I had been an informal patient on a psyc assessment unit for
3 days after self harming. This particular day I had a meeting, in this meeting
they told me they were discharging me. They said V would no longer be my
cpn and that the crisis team would see me for a few days. Well taking V off me felt like the end of
the world, I just flipped. Also at the fact of seeing crisis team as they were
one of the reasons I self harmed in the first place and ended up in hospital. I
flipped and flew into a rage. I walked out the room ripped of my bandages, I
then proceeded to go into the garden and rub mud into my very open wounds. I
walked out off the ward and out the hospital in a rage. What was going through
my mind? Well I thought I couldn’t cope without V, I wanted to die, the
feeling was intense, probably the most intense feeling I have ever felt. I was
angry, angrier than ever before. The Humber Bridge was my only thought. I set
of there. I stopped at the shop for some cigarettes, I’ll never forget the look
on the shopkeepers face when I handed my money over with my mud smothered
wounds on show. The walk was about 5-6 miles. I was tired from not sleeping, I
was thirsty from not drinking, but I kept going. I kept the bridge focussed in
my mind. How that when I get there I will be free. This was the final straw.
When I got there I had a cigarette to calm me down. I tried to think clearly
but I couldn’t. My head was a mess, I needed V, but she was gone. Then my
phone started ringing, it was someone from the community mental health team
suggesting I see the crisis team. It was beyond that, much beyond that.

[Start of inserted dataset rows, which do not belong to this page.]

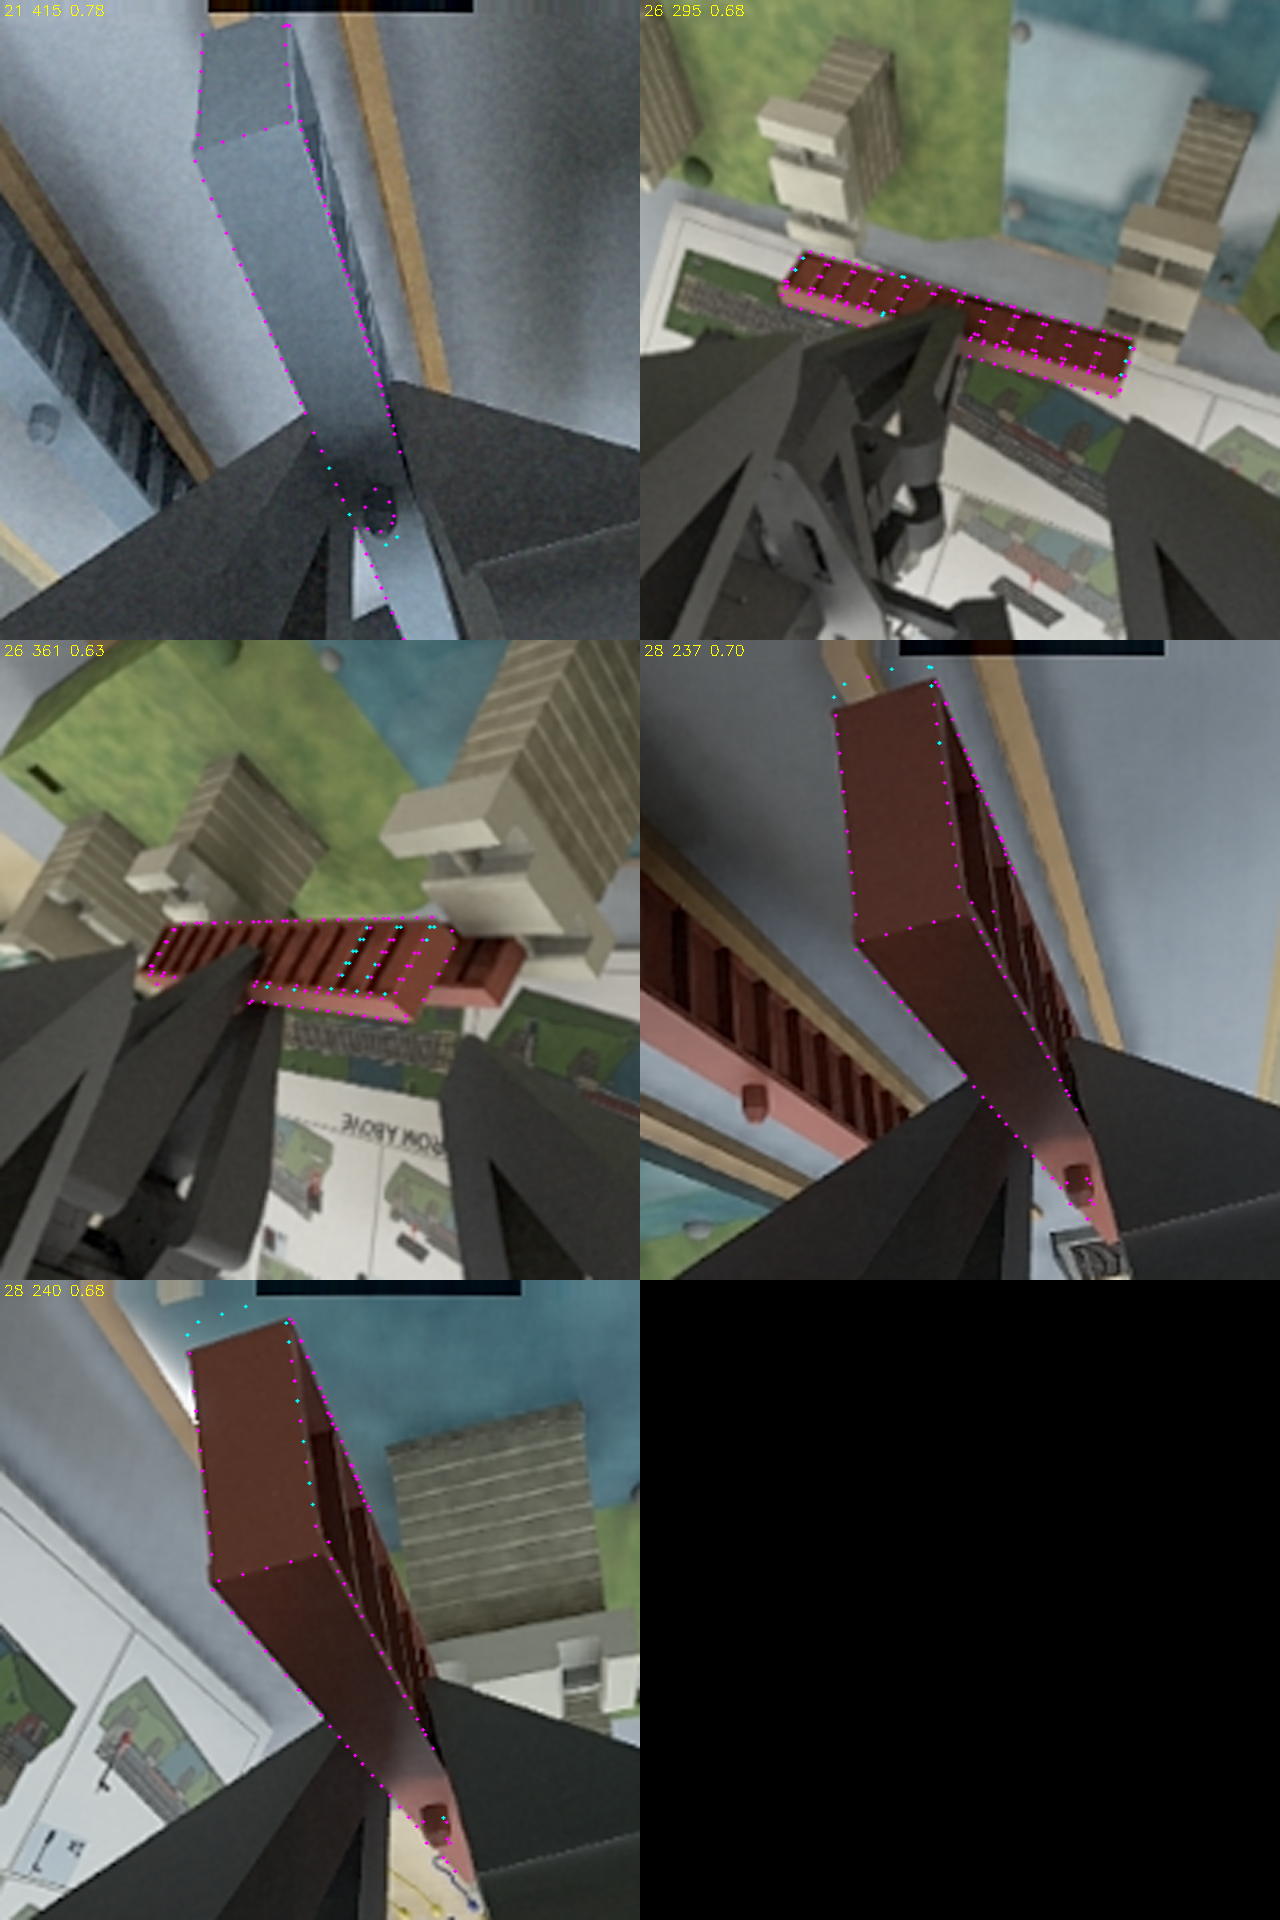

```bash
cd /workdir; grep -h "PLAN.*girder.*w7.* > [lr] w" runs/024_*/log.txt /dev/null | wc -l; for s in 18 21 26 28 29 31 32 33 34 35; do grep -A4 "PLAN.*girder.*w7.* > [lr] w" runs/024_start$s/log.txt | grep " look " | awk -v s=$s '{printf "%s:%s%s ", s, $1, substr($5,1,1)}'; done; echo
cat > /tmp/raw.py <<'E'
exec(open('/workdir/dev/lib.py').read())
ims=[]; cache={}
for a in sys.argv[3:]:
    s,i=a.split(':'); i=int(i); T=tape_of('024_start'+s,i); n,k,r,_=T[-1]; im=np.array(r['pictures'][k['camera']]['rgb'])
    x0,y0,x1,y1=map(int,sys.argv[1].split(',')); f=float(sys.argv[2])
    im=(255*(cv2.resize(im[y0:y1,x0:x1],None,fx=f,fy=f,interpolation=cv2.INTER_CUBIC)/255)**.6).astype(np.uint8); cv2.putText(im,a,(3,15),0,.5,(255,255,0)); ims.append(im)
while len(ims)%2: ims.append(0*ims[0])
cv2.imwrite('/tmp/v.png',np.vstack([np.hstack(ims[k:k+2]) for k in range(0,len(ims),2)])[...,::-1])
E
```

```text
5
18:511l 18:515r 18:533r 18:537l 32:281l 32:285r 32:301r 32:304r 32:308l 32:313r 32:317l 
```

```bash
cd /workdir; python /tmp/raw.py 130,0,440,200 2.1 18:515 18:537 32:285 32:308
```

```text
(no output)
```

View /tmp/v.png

I said
no and hung up. I was on the bridge now, but another intense feeling came over
me, shame. I felt ashamed at what I was going to do. It was getting dark and I
thought I will wait until its dark before I do it, so I hid behind the tower so
the people in the passing vehicles couldn’t see me. My thoughts were racing, I
was scared but I felt it was my only option, not having V felt like my
world was about to end. After hiding for 10 minutes a police officer appeared round
the corner of the tower. He asked my name. He said he was going to get me help.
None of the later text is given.